Thoughts from one week ago:
There is so much that is shifting. There is a, I will call it, a real need within this to being willing from this consciousness to make a difference, to affect people. I agree, it is not about forcing anything on anybody. That cannot come into play. But there is also a need to be willing to affect other people. In making a difference, you affect another. It is interesting because whatever was behind that, and I don’t know any more what things are individual and what things are mass consciousness. I know I don’t get that anymore. But within me, at least, there has been this unconscious, unwritten, like I don’t remember creating it, but this refusal to change anybody. It is almost like I have never wanted to make a difference. As I look at that, I would say that comes from a place of, the best words I have are, believing that everybody is okay. Everybody is making their own choices. Everybody knows where they want to be. And they are being it. Maybe not everybody knows. Or maybe there are different roles to be played. Maybe we are not all equal. In some ways, obviously we are.

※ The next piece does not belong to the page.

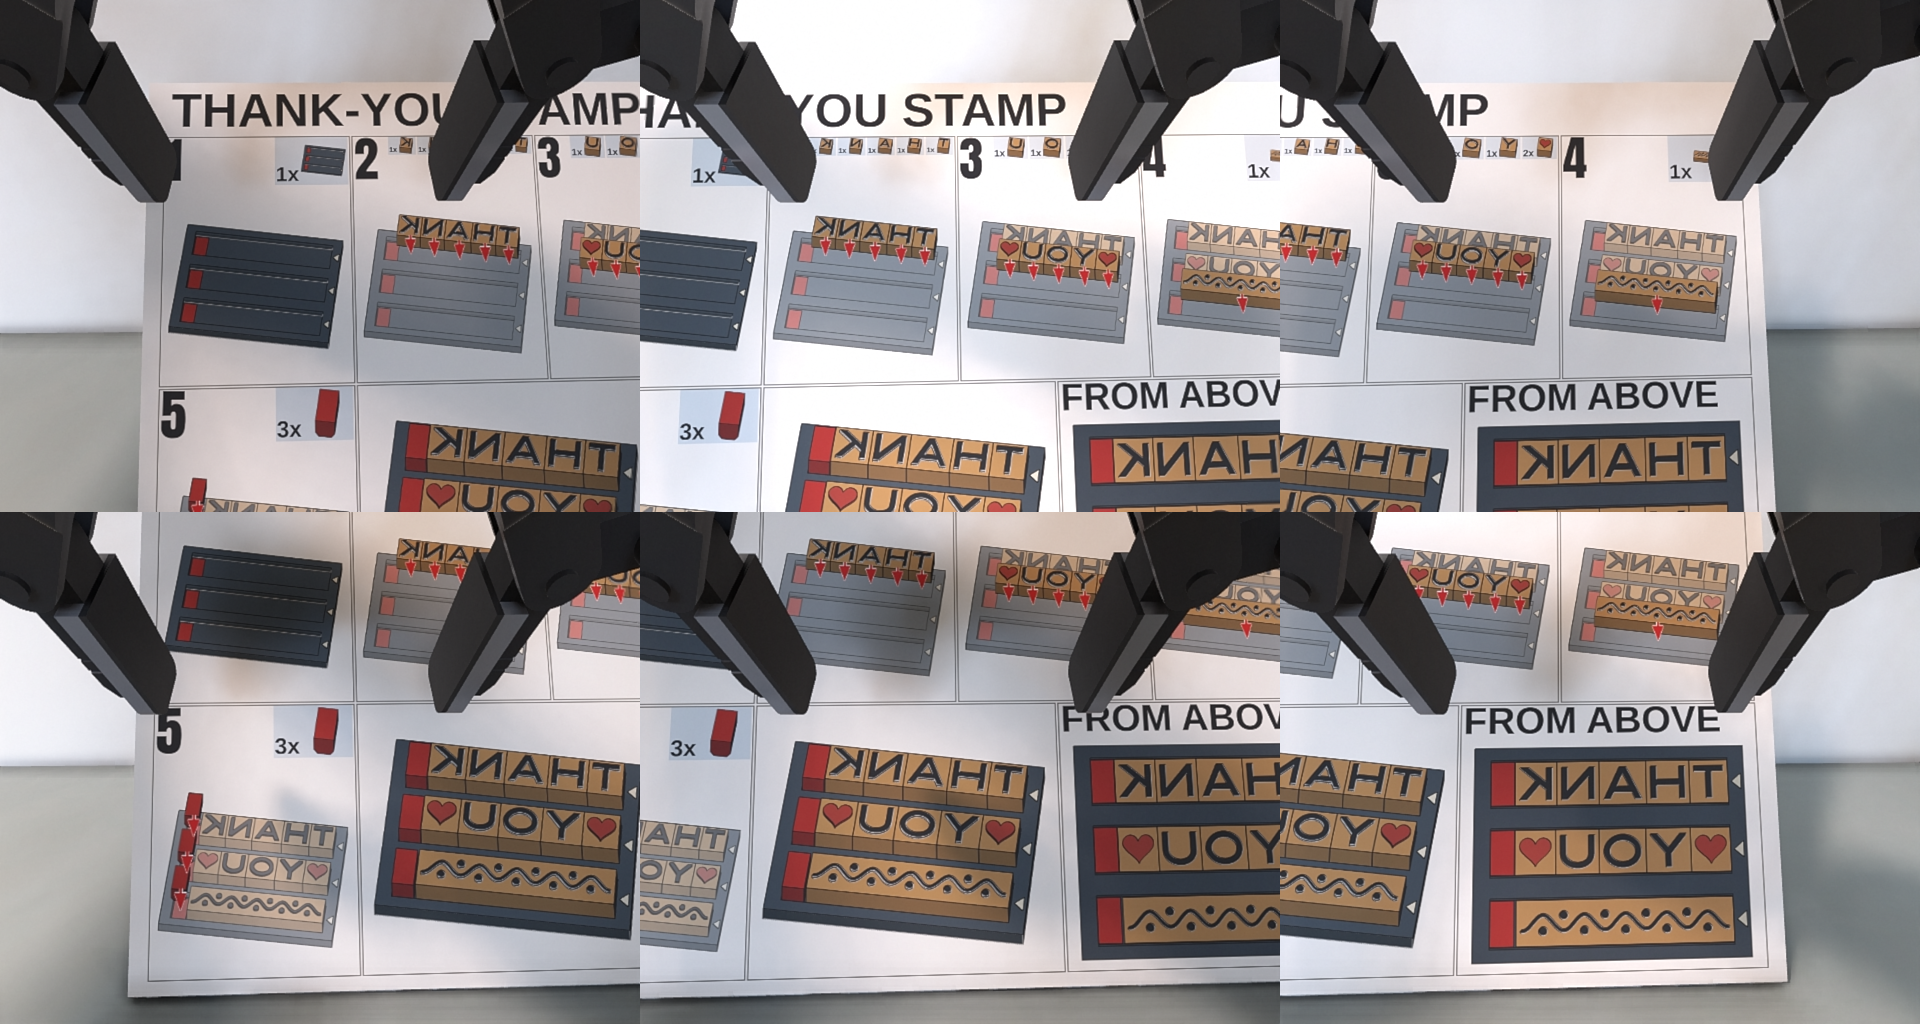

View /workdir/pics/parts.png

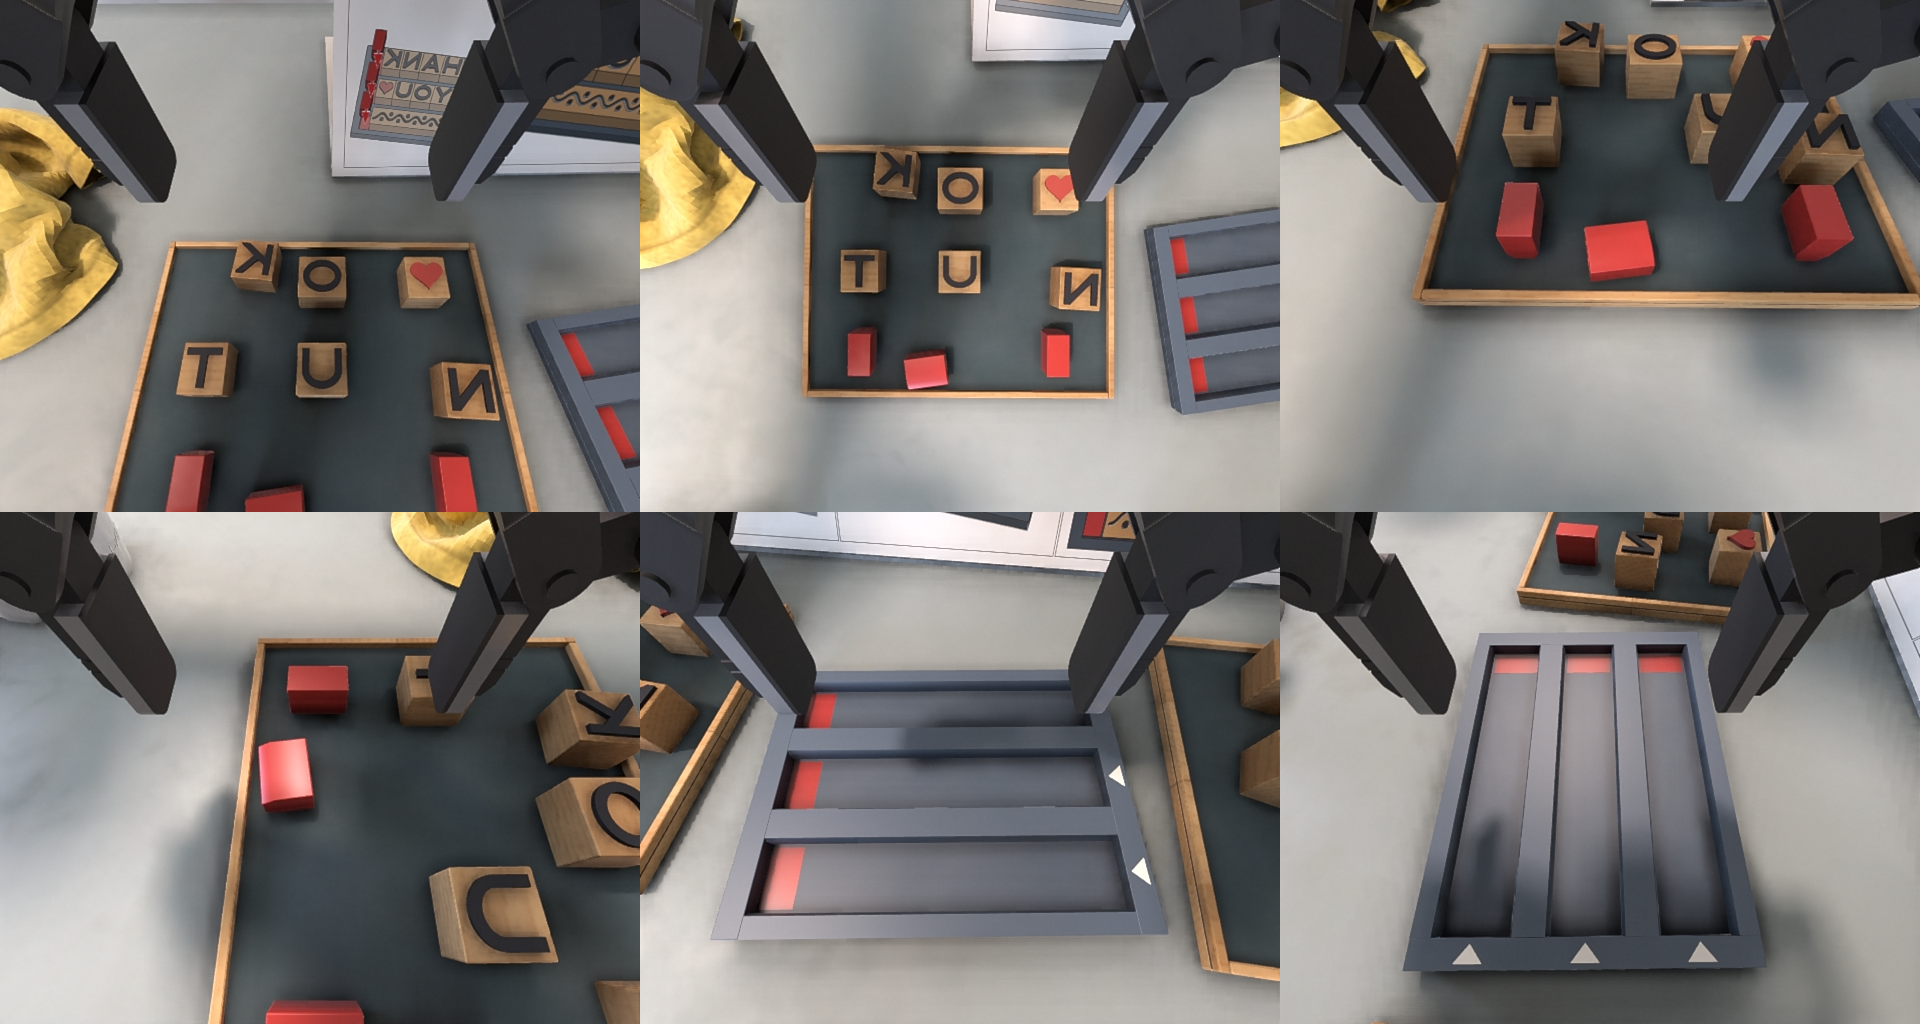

My role seems kind of general, but I also get the feeling that it’s very precise, where the more precision I put to it, the more potent it is. I find myself looking for my sweet spot. So much is in motion within and around me right now.
I am watching myself be more aware of my blocks, I guess, the what doesn’t work, the conflicting thoughts. It is kind of an interesting thing to step into because, on one hand, there is such an expansiveness in being with other people, because that opens the flow more, and it makes things possible within that. And then there is also this piece where, from this level, it is very clear that when people do step into it, it is just about them going their own way and doing their own thing with it. It is not about becoming a community around it. Although there may be that too, if I shift my perspective a little bit.
For a long time, I stepped into a statement that someone made about me long ago. He was talking to someone, explaining something, and I stepped into the group to listen. He made the comment that this person could be more like Marybeth, and be able to step into any situation and just smile. Back then, for me that was such a big deal because I was seen (big deal back then) and that was something I knew I could do (so it was okay to be seen). In some ways, that has become my, I am going to call it, my lowest point, where I don’t drop below that. I know that I can hold my energy as me wherever I am. I started to wonder the other day if that has become a limitation. If that has become my anchor point instead of the ladder up it once was. And I have used that. I have heard myself use that many times. But, I see what I do in my thoughts now. As I am stepping into this expansiveness, and then I see that I don’t quite know what to do with it, or I think I am not really seen / heard, then I step back into this knowing of who I am as being capable of just being in any situation and smiling. But it is like it has become a fallback.
What I am hearing in myself when I am thinking is that is becoming more of, what is the word? It is settling for … instead of a holding a clarity of where I know I can go next.
It might be more now about finding that sweet spot. Clarity is a word that is coming up over and over recently.
I am being challenged. I am seeing it more and more, challenged within the core of, the essence of, this world that we are in. Can I believe what I believe? I was reading something about homeless people and a new law in one town that will make it almost criminal to be homeless. I am looking at these plights we get ourselves in, and I am looking at where do I fit into that. Does what I think I am bringing in have a sense of reality to anything helpful to anybody? Is there validity to what I think I have to what can actually be offered to someone else? I really feel like I’m challenging my, “Am I willing to go forward and believe what I think I believe?” I am butting up against a lot of that 3rd dimensional, “But what about this? But what about this?” I am seeing it on a consistent basis every day now – the what we would call the realities of life.
And I am excited, because in my experience, it means these layers have finally loosened enough to be let go of. And the next steps, as you have already seen came out in the looking, and that is being willing to make a difference and stepping forward consciously, intentionally, with clarity.